50th President of the Supreme Court of Costa Rica
- In office 12 July 1999 – 17 February 2013
- Preceded by: Edgar Cervantes Villalta
- Succeeded by: Zarela Villanueva Monge

Magistrate of the Supreme Court of Costa Rica
- In office 27 September 1989 – 17 February 2013
- Preceded by: Seat established
- Succeeded by: Nancy Hernández López
- In office 7 September 1983 – 8 May 1986
- Preceded by: Hugo Porter Murillo
- Succeeded by: Mario Houed Vega

Minister of Justice and Grace
- In office 8 May 1986 – 27 September 1989
- President: Óscar Arias Sánchez
- Preceded by: Hugo Muñoz Quesada
- Succeeded by: Maruja Chacón Pacheco

Personal details
- Born: Luis Paulino Mora Mora 8 April 1944 Santiago de Puriscal, Costa Rica
- Died: 17 February 2013 (aged 68) San José, Costa Rica
- Education: University of Costa Rica (LLB) Complutense University of Madrid (LL.D.)

= Luis Paulino Mora Mora =

Costa Rican judge (1944–2013)

Luis Paulino Mora Mora (8 April 1944 – 17 February 2013) was a Costa Rican judge and politician who served as the 50th President of the Supreme Court of Costa Rica from 1999 until his death in 2013.

He served as Criminal Judge and Juvenile Judge of Limón (1969-1975), First Criminal Judge of San José (1975), and Superior Criminal Judge of San José (1975-1983). In 1983, he was elected as Magistrate of the Third Chamber of Cassation of the Supreme Court of Justice, a position he held until his resignation in 1986.
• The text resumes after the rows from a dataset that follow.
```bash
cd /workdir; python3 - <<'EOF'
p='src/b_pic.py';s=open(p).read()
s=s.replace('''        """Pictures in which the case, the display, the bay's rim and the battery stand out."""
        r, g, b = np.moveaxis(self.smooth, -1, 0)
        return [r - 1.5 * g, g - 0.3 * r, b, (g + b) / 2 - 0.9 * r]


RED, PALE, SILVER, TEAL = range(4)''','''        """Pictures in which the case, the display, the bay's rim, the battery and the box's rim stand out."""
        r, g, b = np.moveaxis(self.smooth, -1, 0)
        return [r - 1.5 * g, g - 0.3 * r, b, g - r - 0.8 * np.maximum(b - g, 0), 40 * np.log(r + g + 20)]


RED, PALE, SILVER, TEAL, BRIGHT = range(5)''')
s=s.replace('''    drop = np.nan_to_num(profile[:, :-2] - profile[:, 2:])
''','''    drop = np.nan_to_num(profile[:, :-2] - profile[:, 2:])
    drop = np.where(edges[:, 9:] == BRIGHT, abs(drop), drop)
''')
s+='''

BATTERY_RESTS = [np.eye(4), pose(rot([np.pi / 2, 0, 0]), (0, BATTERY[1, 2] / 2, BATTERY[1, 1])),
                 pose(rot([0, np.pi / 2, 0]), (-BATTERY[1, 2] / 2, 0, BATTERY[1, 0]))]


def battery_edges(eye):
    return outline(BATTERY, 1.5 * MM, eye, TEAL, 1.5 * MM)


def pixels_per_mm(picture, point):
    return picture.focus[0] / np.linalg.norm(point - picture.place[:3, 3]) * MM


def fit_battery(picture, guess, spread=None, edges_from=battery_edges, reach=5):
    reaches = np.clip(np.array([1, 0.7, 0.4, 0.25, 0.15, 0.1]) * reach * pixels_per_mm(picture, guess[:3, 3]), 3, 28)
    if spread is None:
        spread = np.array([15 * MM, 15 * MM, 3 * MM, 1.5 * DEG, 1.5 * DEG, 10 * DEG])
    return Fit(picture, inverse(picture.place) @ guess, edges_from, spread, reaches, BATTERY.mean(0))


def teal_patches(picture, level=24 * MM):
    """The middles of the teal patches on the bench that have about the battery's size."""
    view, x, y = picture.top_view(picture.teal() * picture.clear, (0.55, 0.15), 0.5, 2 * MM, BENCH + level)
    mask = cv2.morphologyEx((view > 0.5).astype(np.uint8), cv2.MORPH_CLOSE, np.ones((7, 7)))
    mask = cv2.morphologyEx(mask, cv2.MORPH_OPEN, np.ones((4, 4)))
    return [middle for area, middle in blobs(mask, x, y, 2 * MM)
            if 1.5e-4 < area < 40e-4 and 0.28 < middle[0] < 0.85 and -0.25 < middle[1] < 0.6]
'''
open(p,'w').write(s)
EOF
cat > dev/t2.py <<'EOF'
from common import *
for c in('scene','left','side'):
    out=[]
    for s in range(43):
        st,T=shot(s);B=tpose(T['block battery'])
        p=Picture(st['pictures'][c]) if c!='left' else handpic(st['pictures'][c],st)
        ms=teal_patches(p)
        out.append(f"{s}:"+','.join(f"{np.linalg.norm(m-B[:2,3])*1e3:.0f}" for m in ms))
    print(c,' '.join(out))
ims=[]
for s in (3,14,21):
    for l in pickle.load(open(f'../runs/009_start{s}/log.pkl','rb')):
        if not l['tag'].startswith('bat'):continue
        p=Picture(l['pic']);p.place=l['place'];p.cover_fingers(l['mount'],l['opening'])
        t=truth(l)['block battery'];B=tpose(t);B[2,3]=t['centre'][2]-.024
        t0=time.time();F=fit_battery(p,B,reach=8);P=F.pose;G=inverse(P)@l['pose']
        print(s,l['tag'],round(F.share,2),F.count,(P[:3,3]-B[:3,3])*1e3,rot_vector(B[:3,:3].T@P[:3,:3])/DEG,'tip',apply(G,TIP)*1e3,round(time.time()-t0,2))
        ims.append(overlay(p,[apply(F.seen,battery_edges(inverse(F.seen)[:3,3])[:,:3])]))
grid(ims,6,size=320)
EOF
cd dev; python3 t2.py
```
From 1985 to 1986 he was director of the Technical Assistance Area of the Latin American Institute of the United Nations for the Prevention of Crime and Treatment of Offenders (ILANUD). From 1986 to 1989, he served as Minister of Justice and Grace in the first administration of Óscar Arias Sánchez.

In September 1989, the Legislative Assembly elected him as a magistrate of the newly established Constitutional Chamber of the Supreme Court of Justice of Costa Rica for the 1989-1997 term, and he was re-elected in 1997 and 2005. In 1999, he was elected President of the Supreme Court of Justice.

He died in San José on 17 February 2013, at the age of 68.